Brian Wilson performing on stage at the 54th Grammy Awards in 2012 - Photo: AFP
A jump from A major to F major on a 12-string guitar, a sudden, atonal leap, as if pulling us into a bright dream—that's how The Beach Boys' song "Wouldn't It Be Nice?" began, that's how their album "Pet Sounds" began, and that's how a new chapter of popular music began.
The Beach Boys didn't try to trick us at all.
In 1965, Brian Wilson heard The Beatles' Rubber Soul . The album's unique quality sparked an ambition in Wilson: to create the greatest rock album, one that would surpass Rubber Soul . However, this seemingly grand ambition was actually quite modest, as he only aimed for the album to remain popular for ten years.
Wilson ultimately surpassed its 10-year target. For nearly 60 years, Pet Sounds has remained a musical marvel.
People are still amazed by the sophisticated arrangements of the 13 songs, and still listen attentively to the stories about how Wilson pioneered transforming the recording studio into a sound laboratory.
The Beach Boys - Wouldn't It Be Nice
There's the bridge of God Only Knows with the sound of sleigh bells blending with piano and harpsichord. Then there's Wilson mimicking dog barking and the sound of a passing train to conclude Caroline, No. 1.
Wilson's recordings feature a long list of instruments, from familiar ones like guitar, piano, accordion, flute, bass, and organ to lesser-known instruments like timpani and güiro, even a piano with weights placed on the hammers, and things that aren't instruments at all, like soda cans or cups.
Goodbye Brian Wilson
Avant-garde as it may be, what perhaps makes the Beach Boys' music most beloved is that it doesn't try to trick us. Despite its complexity, the songs don't seem dangerous, nor do they shy away from the listener or appear more intelligent than them.

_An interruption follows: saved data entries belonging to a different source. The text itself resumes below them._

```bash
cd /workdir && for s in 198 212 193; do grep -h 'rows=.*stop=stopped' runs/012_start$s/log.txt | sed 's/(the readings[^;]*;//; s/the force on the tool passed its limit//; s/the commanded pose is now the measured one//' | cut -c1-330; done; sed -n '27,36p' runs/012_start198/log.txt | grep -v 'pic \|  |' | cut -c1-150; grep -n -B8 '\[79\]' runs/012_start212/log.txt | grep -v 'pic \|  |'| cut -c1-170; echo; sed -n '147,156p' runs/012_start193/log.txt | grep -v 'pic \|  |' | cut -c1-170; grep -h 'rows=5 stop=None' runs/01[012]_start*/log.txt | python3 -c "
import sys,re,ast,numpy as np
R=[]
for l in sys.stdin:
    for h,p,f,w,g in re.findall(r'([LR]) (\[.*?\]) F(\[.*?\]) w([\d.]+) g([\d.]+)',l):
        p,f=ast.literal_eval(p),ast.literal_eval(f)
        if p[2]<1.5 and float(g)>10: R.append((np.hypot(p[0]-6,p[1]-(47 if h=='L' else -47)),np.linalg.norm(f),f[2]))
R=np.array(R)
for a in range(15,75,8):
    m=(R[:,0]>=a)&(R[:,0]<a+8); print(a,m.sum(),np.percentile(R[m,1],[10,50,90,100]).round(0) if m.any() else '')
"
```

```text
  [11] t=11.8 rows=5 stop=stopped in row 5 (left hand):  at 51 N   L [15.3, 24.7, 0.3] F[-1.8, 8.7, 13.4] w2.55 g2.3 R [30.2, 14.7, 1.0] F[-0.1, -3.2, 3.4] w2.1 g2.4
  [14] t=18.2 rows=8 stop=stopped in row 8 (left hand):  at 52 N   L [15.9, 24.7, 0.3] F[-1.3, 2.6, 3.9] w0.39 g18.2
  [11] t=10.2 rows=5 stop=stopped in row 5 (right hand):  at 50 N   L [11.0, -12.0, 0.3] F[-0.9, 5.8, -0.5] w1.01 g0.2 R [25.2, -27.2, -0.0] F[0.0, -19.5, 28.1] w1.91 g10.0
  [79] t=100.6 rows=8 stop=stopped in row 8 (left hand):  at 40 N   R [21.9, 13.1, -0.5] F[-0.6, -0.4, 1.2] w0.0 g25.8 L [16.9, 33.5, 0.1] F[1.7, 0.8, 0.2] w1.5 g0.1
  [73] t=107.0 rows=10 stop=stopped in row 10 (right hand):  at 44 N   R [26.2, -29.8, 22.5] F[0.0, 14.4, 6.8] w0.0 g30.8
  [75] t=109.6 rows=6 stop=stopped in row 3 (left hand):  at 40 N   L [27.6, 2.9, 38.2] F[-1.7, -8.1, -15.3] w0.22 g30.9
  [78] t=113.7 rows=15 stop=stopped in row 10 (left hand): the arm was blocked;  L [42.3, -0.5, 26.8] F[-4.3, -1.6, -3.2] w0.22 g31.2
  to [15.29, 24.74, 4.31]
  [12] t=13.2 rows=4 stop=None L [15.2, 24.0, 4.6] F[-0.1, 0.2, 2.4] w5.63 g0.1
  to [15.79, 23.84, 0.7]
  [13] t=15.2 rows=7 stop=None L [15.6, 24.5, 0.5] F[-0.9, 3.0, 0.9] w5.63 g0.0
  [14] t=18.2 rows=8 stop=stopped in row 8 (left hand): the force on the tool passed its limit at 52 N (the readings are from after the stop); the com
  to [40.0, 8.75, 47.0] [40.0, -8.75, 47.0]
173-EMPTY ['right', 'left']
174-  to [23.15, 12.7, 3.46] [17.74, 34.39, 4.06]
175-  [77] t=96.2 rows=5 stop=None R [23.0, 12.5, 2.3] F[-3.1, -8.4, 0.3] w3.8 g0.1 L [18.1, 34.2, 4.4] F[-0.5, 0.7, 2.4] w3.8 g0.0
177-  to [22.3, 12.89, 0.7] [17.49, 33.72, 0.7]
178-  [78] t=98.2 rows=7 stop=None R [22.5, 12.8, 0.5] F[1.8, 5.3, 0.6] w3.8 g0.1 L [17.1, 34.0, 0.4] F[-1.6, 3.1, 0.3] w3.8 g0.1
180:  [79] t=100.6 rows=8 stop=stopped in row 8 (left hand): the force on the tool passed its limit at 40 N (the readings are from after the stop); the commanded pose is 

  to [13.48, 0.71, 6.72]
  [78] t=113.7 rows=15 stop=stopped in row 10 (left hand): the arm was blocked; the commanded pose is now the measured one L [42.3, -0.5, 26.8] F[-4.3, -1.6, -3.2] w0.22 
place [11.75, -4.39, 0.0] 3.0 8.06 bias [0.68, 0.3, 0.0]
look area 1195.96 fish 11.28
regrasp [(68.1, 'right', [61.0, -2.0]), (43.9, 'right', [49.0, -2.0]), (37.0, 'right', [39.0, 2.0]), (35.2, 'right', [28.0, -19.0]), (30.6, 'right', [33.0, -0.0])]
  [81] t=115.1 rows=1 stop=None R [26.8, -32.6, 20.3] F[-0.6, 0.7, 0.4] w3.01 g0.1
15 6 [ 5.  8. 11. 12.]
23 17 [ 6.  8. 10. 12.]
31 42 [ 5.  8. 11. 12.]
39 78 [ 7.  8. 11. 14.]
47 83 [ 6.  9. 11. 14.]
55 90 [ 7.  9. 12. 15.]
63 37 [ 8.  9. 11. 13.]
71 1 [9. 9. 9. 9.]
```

The harmonies in The Beach Boys' music are incredibly beautiful; they use dissonances without being jarring, they flow seamlessly and harmoniously like waves continuously merging and dissolving into each other – music that seems measured by the golden ratio, music that can only be heard in dreams.
Listening to The Beach Boys' music, it's hard to imagine that their songwriter and main producer lived a life tormented by depression.
The Beach Boys' music is so bright, so full of joy, not the kind of superficial joy that makes you jump for joy, but a kind of enduring joy that radiates from within.
The music, inspired by Californian summers and surfers, seems to contain a gentle sun, a smile—a soft one, but one that never fades.
In real life, that smile sometimes fades. Brian Wilson has admitted at times that he's run out of ideas. On the one hand, he expressed his displeasure when Paul McCartney called "God Only Knows" the greatest song ever written, "If that's the case, then what do I have left to do?", Wilson asked.
On the other hand, he claimed to be running out of ideas. That contradiction is very human. Unlike the other members of The Beatles who constantly "competed" with a desire to prove themselves, Brian even felt guilty for being labeled a genius, fearing that people would pay more attention to him than the band, and so he gradually reduced his activities with the group.
That's probably good for The Beach Boys too. With The Beatles, listening to their music was also listening to their lives and their fame. But with The Beach Boys, listening to their music is simply listening to music; we get to enjoy it in its purest form.
We don't even know that the person who created this surfing-themed music doesn't actually surf. We don't care about Brian Wilson's personal life. We only care about the harmonies, the sound experiments, the melodies.
The Beach Boys' final song was titled Summer's Gone. A tribute to youth, the band's saddest song: "Summer is over. I'll sit and watch the waves. We laughed, we cried. We lived, we died." Goodbye Brian Wilson, goodbye summer.
In The Rolling Stones' 2003 list of the 500 greatest albums of all time, Pet Sounds ranked second, behind only The Beatles ' Sgt. Pepper's Lonely Hearts Club Band . But without Pet Sounds , without the studio experiments of Brian Wilson, the musical genius who recently passed away at the age of 82, would there be Sgt. Pepper's ?
Let me borrow the title of a classic song by The Beach Boys to answer right away: God Only Knows.